Prior to training, the weight configuration pin of embodiment 1 is initially set to a locked state. A plurality of weight pins (the quantity determined by desired weight gradations) are inserted into weight plates 61 positioned at different elevations (wherein the pin rod 2 and hand-held end 411 of each weight pin are operatively disposed within connection holes 611 adjacent to upper and lower weight plates 61 respectively), thereby corresponding to the different configuration weights. Subsequently, the shuttle shaft 62 is pulled upwardly, wherein the weight plate 61 positioned below the lowermost weight pin is caused to ascend with said weight pin, thereby extracting the hand-held end 411 from the weight plate 61, while the hand-held end 411 progressively deploys into a non-interfering configuration with the ascending upper weight configuration plate 61 (as shown in FIG. 6). Wherein respective weight plates 61 disposed below said weight pin remain stationary during said upward pulling operation.
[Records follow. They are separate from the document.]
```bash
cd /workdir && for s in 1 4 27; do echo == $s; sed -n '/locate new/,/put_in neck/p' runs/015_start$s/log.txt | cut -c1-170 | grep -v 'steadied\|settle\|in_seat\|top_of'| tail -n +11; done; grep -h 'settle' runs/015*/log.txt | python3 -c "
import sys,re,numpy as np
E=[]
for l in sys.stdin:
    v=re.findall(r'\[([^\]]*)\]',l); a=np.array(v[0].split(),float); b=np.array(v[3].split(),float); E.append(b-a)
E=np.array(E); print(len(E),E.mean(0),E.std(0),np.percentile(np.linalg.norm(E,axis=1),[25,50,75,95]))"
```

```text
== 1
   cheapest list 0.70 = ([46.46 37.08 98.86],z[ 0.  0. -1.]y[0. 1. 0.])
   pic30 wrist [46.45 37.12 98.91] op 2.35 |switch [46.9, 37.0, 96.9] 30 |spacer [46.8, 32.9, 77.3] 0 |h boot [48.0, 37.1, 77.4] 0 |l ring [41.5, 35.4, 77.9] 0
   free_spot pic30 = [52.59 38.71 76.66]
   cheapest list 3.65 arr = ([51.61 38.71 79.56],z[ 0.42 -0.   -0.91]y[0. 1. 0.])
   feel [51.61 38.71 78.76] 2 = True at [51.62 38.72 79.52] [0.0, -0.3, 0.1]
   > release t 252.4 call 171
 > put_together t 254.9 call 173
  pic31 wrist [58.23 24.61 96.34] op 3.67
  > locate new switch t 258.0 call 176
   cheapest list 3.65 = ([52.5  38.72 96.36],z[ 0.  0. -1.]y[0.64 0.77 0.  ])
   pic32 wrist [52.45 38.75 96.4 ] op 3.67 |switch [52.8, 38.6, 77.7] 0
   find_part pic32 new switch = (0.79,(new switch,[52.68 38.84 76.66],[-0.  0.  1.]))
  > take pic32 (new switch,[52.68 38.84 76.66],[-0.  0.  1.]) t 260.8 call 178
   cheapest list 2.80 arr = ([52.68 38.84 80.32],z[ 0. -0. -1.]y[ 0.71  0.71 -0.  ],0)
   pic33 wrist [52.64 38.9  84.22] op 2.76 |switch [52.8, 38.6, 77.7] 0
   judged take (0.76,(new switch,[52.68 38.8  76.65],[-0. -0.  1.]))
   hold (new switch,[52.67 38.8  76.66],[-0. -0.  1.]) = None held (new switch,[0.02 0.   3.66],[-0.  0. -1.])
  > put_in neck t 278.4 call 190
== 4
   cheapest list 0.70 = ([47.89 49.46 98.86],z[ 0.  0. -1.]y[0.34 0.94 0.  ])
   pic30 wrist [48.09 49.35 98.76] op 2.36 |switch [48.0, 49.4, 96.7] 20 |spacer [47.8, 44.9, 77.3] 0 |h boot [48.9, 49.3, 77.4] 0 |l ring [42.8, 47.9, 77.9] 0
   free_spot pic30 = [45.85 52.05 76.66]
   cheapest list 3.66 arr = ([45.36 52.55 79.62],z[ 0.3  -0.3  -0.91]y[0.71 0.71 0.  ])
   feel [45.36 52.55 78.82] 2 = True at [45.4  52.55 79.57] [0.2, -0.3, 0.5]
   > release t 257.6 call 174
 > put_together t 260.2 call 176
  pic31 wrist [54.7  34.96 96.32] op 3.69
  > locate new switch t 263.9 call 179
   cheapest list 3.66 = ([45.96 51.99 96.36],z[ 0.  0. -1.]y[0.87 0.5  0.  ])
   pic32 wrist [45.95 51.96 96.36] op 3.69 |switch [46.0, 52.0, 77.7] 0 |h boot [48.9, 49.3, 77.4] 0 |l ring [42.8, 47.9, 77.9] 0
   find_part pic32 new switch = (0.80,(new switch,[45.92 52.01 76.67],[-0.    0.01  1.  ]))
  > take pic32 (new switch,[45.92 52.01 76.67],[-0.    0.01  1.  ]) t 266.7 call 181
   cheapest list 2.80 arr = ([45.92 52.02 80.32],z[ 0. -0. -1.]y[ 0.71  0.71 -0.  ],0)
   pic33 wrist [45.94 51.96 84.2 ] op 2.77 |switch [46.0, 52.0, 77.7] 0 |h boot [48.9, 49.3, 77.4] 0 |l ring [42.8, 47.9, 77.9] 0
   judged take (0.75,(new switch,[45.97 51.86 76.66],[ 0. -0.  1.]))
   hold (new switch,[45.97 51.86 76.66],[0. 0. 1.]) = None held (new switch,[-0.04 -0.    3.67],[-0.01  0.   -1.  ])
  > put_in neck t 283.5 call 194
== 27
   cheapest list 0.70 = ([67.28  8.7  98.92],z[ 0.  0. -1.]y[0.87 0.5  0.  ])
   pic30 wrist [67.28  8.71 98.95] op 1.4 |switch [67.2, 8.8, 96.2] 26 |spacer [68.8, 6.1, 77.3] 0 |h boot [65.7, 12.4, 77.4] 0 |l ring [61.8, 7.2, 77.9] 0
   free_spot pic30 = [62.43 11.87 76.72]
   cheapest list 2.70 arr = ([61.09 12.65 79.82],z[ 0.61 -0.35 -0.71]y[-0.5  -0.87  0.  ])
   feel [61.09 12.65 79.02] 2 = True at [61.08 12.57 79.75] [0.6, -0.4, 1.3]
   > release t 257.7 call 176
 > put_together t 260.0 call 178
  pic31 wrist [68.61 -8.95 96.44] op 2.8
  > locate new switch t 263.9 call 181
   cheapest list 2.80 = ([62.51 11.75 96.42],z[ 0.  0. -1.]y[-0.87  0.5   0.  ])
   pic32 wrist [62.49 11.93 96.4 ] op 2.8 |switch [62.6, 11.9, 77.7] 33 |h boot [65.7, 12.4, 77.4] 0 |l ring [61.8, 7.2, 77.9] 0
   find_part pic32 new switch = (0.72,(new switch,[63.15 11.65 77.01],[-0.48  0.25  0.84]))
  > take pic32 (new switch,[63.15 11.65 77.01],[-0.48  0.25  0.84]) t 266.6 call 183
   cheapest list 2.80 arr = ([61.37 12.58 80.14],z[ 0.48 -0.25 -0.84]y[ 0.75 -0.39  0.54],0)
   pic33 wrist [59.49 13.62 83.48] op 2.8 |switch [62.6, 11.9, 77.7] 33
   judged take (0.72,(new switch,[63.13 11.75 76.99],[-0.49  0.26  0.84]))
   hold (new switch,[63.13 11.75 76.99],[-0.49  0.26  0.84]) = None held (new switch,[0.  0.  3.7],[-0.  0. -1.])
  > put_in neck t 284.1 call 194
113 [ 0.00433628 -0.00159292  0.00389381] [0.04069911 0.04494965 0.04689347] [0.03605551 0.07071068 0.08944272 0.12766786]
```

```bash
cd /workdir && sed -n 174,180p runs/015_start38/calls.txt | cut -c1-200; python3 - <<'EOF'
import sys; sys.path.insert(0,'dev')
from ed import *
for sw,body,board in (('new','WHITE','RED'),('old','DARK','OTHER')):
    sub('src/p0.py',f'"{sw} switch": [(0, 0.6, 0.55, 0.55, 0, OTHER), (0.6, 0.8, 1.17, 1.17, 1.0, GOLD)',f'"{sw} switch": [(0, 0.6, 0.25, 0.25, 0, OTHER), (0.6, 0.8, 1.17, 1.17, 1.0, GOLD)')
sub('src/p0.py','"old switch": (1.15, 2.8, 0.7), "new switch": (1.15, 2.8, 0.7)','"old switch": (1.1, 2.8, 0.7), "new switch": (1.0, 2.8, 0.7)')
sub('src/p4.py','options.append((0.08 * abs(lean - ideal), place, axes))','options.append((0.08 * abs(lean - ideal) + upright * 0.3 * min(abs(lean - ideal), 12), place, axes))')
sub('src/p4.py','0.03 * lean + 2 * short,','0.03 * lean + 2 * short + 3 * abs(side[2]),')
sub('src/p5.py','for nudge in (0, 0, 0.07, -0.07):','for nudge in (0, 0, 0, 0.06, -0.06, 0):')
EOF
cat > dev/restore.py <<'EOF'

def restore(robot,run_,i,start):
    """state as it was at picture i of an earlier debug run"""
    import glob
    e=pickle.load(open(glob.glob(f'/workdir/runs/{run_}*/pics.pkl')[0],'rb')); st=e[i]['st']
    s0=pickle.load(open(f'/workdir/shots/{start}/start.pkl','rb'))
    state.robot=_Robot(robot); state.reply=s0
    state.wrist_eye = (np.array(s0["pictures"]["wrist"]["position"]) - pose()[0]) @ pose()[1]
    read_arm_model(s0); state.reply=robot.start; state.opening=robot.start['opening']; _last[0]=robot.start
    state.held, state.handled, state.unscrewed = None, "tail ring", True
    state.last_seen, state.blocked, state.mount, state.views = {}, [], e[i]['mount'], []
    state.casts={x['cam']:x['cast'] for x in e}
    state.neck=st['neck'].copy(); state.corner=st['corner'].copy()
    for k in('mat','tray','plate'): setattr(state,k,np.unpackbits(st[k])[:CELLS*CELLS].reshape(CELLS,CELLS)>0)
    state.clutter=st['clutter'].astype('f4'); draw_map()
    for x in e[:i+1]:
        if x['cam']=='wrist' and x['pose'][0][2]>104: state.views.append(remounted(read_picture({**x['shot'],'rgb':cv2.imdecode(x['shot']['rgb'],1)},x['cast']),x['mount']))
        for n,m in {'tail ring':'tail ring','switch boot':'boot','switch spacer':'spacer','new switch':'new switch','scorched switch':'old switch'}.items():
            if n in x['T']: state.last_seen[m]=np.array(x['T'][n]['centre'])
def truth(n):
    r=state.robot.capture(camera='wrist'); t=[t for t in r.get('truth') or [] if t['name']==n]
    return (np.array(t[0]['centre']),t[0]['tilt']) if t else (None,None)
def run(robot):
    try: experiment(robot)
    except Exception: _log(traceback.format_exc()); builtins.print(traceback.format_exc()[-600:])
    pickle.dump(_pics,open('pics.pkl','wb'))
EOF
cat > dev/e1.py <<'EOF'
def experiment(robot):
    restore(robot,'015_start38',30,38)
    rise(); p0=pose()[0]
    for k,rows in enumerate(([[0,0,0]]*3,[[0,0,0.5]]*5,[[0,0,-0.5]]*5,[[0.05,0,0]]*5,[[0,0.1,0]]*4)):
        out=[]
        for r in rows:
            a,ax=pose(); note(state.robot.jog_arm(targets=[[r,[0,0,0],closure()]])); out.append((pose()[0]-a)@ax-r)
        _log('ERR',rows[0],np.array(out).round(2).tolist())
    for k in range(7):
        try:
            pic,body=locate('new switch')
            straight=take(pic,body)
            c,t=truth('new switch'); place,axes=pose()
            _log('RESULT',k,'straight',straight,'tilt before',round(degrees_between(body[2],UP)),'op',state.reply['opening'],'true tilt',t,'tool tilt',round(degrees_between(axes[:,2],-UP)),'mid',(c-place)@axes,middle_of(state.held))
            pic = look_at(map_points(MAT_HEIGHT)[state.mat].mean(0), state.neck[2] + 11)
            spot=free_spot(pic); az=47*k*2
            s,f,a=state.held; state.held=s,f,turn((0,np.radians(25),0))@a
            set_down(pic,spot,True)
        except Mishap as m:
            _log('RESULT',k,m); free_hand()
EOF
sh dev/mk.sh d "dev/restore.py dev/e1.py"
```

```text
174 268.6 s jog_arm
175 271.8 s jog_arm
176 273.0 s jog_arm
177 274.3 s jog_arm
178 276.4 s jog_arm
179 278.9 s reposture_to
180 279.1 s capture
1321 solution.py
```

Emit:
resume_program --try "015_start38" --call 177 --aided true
At this operational stage, while the locking assembly 4 ceases to exert thrust force on the pin rod 2, said pin rod 2 is maintained in a retracted configuration under compressive loading from both the shuttle shaft 62 and weight plate 61; during descent of the weight plates 61, the shuttle shaft 62 and weight plates 61 discontinue application of said compressive loading to the pin rod 2, whereby the pin rod 2 is automatically protruded to an unlocked position by biasing force of the first spring 3.

Upon successive upward pulling of the weight plates 61, the weight plate 61 disposed below a superiorly positioned weight pin operatively continues to exert a downward pivoting force on the hand-held end 411 associated with said weight pin, thereby transitioning said hand-held end 411 into the configuration substantially as shown in FIG. 6. Through iterative repetition of said disengagement process between the weight pin and corresponding weight plate 61, a self-regulated operational cycle is established to facilitate expeditious weight selection across multiple resistance levels, wherein the entire weight adjustment sequence operates autonomously without necessitating manual intervention.

The foregoing embodiments are provided solely to exemplify the inventive technical concepts and distinctive features of the present invention, said embodiments being configured to enable persons skilled in the art to comprehend and practice the disclosed innovations, without being construed as limiting the claimed scope of protection, wherein all equivalent variations and modifications embodying the inventive essence shall fall within the purview of the appended claims and their legal equivalents.